In 1921, he returned to Athens where he became head of the astronomy department of the National Observatory of Athens with a goal to build a large telescope in Greece. However, due to the Greco-Turkish War during that period and the political instability that followed it soon became evident that the large telescope for the observatory would not materialise.

In September 1923, Dr Paras accepted an offer from Dr Harlow Shapley, to become the Superintendent of the Harvard Observatory's Southern Station. He left this post due to a lack of funding and went to Arequipa, Peru to work at Boyden Station, a branch of Harvard Observatory, with a view to finding a more suitable location for it.

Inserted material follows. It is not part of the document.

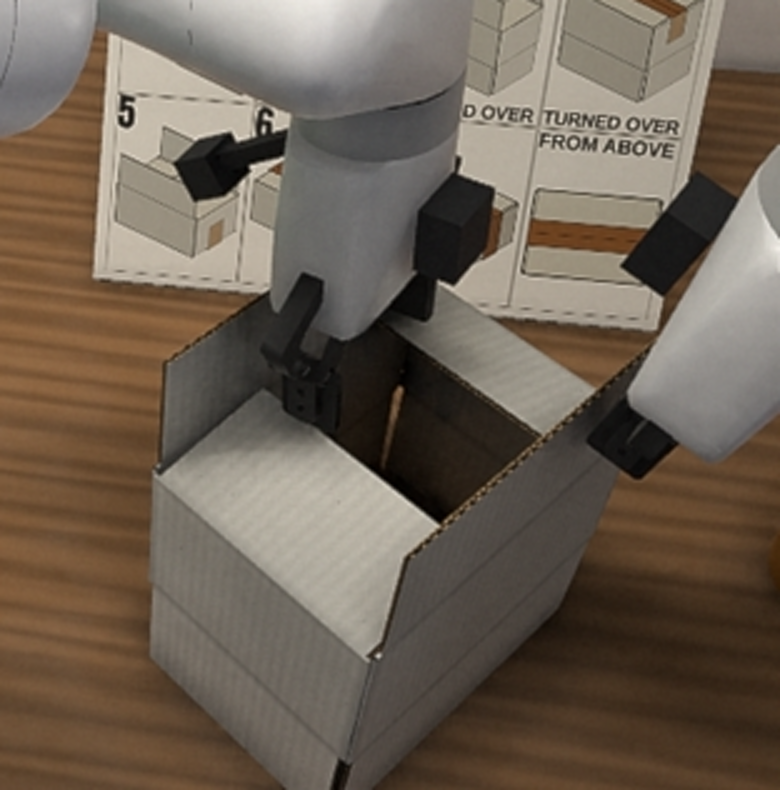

The decision was made to move Boyden Station to the Union of South Africa due to better weather conditions, and Paraskevopoulos served there as director of Boyden Observatory in South Africa from 1927 to 1951, the year of his death. While in South Africa he was an extramural Professor of Astronomy at the University of the Orange Free State and he was given an honorary degree of Master of Arts from Harvard University. In 1950, he was awarded the medal of Commander of Order of the Phoenix, one of the greatest honours awarded by Greece.

John Paraskevopoulos was a member of multiple scientific societies, including the Royal Astronomical Society, the American Astronomical Society, the South African Association for the Advancement of Science and the Societe Astronomique de France.

He co-discovered a couple of comets, including C/1941 B2 (de Kock–Paraskevopoulos), which became visible with naked eye. The crater Paraskevopoulos on the Moon and the asteroid 5298 Paraskevopoulos are named after him.